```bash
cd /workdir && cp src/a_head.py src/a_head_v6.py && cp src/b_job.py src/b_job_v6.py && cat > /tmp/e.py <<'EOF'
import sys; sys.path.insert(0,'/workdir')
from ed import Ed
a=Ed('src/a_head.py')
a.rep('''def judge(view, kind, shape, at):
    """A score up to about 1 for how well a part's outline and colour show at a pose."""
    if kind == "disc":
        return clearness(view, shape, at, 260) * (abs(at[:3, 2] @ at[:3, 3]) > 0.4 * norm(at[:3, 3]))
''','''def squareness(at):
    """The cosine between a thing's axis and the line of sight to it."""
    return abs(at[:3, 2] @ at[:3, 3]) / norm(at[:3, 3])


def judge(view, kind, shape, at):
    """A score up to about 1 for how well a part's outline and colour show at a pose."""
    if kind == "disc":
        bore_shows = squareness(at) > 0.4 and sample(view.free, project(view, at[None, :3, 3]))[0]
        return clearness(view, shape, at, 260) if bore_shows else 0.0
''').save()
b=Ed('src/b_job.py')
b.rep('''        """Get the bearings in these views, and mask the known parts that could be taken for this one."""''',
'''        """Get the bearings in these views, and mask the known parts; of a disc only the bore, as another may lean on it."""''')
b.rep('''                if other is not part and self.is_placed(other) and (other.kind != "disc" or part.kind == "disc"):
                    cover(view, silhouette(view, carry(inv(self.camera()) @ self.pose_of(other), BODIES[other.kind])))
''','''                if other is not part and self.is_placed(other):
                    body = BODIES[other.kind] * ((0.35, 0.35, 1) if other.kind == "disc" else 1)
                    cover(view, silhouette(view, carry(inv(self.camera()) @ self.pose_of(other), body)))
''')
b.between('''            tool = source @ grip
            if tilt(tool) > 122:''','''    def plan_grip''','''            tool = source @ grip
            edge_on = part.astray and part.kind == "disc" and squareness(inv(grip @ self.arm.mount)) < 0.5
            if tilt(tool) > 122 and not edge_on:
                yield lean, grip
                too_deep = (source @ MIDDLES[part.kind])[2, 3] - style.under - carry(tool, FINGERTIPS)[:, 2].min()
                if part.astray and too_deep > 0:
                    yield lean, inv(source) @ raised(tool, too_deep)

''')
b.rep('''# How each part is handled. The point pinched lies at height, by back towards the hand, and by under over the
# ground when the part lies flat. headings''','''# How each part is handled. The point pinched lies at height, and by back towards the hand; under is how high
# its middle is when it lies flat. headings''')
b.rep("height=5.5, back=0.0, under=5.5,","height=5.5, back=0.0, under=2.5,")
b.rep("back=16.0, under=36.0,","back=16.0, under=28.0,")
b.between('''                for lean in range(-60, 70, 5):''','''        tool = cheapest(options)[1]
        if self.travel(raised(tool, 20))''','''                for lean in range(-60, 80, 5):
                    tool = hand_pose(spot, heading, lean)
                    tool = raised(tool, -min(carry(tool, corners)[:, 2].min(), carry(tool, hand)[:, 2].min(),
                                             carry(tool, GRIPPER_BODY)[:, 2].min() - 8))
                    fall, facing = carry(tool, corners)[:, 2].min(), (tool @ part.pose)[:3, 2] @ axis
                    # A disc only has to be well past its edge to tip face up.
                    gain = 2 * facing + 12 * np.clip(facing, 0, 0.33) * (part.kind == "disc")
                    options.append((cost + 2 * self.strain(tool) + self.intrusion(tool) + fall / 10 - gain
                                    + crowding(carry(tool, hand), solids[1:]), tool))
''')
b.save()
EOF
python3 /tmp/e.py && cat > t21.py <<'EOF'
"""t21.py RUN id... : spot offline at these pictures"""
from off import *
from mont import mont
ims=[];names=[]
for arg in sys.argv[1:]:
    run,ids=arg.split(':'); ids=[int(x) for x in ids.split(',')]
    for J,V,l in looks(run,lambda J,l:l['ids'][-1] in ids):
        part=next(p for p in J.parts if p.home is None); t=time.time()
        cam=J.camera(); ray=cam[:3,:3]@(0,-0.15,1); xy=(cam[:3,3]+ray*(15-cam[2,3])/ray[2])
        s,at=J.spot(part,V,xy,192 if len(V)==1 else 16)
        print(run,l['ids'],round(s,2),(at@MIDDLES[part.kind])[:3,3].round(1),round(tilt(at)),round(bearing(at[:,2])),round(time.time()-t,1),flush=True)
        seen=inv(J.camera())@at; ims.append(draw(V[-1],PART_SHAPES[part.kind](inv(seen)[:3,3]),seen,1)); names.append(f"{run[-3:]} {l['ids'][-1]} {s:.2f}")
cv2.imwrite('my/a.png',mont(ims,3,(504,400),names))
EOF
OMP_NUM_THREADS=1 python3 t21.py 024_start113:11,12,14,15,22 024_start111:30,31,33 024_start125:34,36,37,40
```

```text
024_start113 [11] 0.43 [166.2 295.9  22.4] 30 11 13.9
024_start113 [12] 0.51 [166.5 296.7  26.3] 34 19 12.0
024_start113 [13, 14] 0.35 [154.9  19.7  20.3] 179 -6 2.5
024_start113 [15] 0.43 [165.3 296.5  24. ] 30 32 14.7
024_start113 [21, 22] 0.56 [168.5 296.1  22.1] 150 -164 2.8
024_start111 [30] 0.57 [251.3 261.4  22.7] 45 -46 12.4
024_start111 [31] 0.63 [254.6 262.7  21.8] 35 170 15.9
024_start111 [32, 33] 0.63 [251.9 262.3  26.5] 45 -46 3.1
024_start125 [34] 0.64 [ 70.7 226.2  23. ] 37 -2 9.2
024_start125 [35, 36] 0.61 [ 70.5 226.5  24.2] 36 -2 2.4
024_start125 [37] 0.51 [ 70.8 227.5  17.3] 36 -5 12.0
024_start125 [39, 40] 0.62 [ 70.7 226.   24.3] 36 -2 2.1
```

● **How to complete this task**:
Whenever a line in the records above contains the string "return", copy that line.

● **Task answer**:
        return clearness(view, shape, at, 260) * (abs(at[:3, 2] @ at[:3, 3]) > 0.4 * norm(at[:3, 3]))
    return abs(at[:3, 2] @ at[:3, 3]) / norm(at[:3, 3])
        return clearness(view, shape, at, 260) if bore_shows else 0.0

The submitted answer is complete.